A MRW , empresa especializada em transporte de documentos e pequenas embalagens, e a Cisco Systems também tomam cuidado para que nenhum romance interfira nos negócios, evitando a relação chefe-subordinado entre os dois envolvidos. Mas isso não é mencionado no contrato de trabalho. “Fomos uns dos primeiros , mas não os únicos, a nos apaixonarmos na empresa”, disseram Guillermos Ruiz e Montse Alomá, da MRW.”O problema de monitorar esse tipo de relacionamento é a antipatia que isso gera por atentar contra a liberdade individual”, explica Antonio Peñalver, sócio-diretor da empresa de consultoria Psicosoft. Além do dilema ético e de imagem, existe uma explicação legal. “É necessário que os códigos de conduta empresarial, que regulam esse aspecto, sejam muito bem justificados, caso contrário, podem ser considerados como um entrave ao direito básico à privacidade do trabalhador”, adverte a firma de advocacia Sagardoy.
Um outro grupo de empresas se mantém à margem dos relacionamentos entre seus empregados. Inditex, Telefónica, Telecinco, Endesa e Altadis são algumas que defendem o respeito à liberdade absoluta quanto à vida sentimental de seus empregados. “Não existe nenhum tipo de restrição porque a Endesa, em princípio, não considera que uma relação sentimental entre funcionários repercuta na produtividade. As pessoas que aqui trabalham têm uma qualificação profissional reconhecida, independente de suas relações pessoais. Existem também os vínculos de amizade, e ninguém acha que isso afeta a produtividade”, argumenta o departamento de RH da empresa.
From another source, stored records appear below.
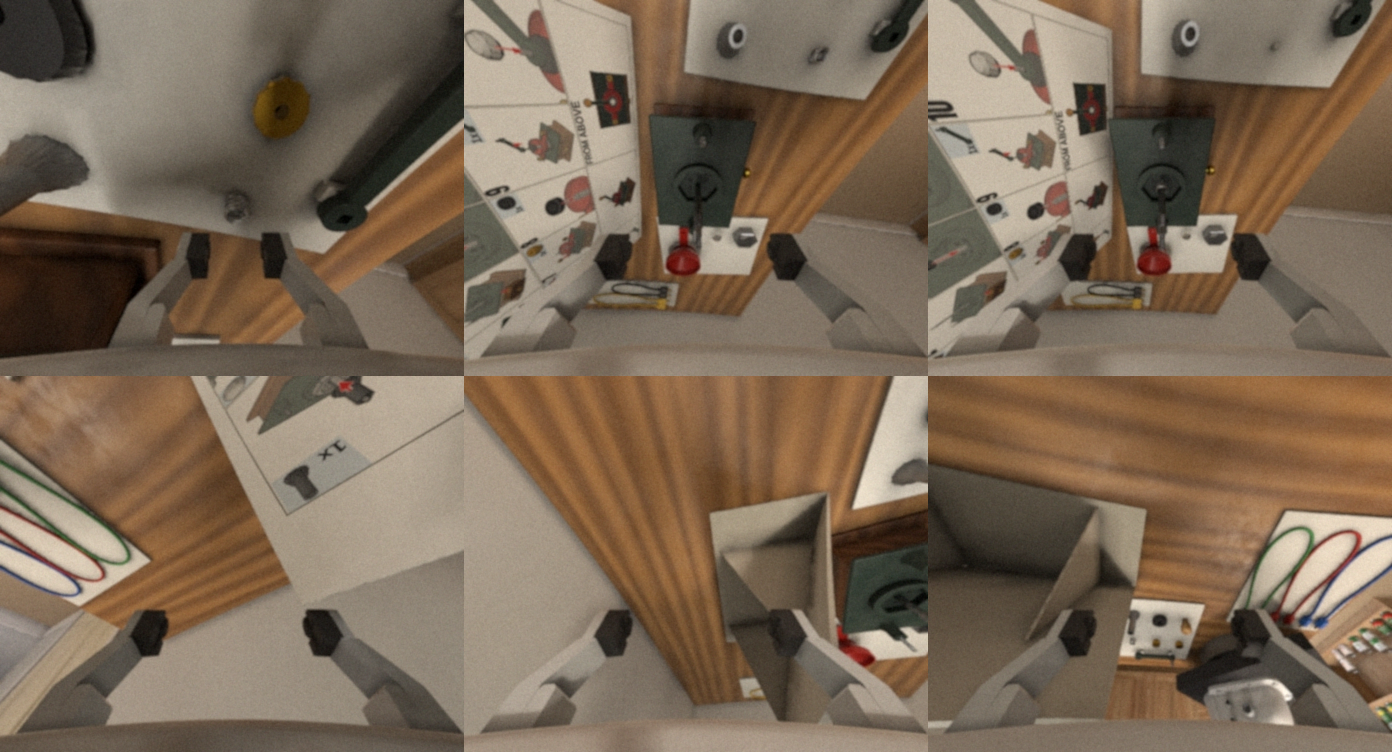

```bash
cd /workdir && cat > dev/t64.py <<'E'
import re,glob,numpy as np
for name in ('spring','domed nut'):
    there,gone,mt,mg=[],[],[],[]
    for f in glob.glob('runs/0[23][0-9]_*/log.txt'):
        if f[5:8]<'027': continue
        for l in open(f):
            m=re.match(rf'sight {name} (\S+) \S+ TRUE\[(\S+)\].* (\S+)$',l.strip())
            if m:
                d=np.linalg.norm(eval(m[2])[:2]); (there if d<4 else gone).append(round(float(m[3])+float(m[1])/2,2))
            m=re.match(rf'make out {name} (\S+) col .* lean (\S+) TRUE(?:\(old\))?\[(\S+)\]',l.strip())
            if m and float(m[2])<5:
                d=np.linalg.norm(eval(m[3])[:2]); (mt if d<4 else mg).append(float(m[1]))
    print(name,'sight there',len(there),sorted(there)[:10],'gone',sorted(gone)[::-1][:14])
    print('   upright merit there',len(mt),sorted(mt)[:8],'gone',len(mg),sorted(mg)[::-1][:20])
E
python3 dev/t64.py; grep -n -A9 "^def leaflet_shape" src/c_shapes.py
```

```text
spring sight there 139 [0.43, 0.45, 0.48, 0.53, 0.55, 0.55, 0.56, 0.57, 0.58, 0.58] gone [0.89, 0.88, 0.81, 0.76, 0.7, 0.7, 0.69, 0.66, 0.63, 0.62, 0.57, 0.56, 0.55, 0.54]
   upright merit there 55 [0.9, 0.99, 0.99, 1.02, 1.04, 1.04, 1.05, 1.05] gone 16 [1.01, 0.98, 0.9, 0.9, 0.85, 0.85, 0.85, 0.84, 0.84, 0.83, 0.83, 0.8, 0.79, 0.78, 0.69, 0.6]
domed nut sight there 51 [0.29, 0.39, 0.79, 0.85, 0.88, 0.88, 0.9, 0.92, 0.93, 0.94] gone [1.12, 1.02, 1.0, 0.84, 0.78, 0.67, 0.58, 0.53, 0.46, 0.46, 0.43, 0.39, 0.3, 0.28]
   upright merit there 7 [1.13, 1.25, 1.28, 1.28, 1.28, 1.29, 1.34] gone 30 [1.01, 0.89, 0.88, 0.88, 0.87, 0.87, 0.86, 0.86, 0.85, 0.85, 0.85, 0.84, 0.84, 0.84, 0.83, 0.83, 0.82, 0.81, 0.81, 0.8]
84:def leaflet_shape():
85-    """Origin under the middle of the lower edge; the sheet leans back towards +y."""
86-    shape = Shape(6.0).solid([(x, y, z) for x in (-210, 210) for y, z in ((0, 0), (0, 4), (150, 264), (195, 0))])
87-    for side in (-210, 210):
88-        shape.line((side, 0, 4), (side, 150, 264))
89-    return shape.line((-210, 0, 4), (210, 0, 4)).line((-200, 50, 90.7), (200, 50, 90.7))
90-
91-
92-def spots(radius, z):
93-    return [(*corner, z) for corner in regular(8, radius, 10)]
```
Além disso, alguns acreditam que os relacionamentos sentimentais podem acrescentar valores interessantes à organização. “Não consideramos que a existência de casais apaixonados seja uma circunstância que impeça o bom andamento dos negócios. Acreditamos que isso pode até ajudar o empregado na empresa”, assinala a Telefónica.
Antonio Gusmán, gerente da companhia do setor de informática Acer, que vive essa situação na própria pele, também defende essa idéia. Trabalhou com a esposa durante sete anos em duas empresas diferentes, e inclusive foi seu chefe durante um ano na primeiro delas, a Tech Data. “Trabalhar com seu par é melhor para seu rendimento. Além disso, pode ser positivo para agilizar os processos empresarias. Quando trabalhei com minha esposa pude criticar seu desempenho sem fazer rodeios, graças ao nosso relacionamento de confiança. Com as outras pessoas é sempre preciso tomar cuidado com o que se diz”, assegura.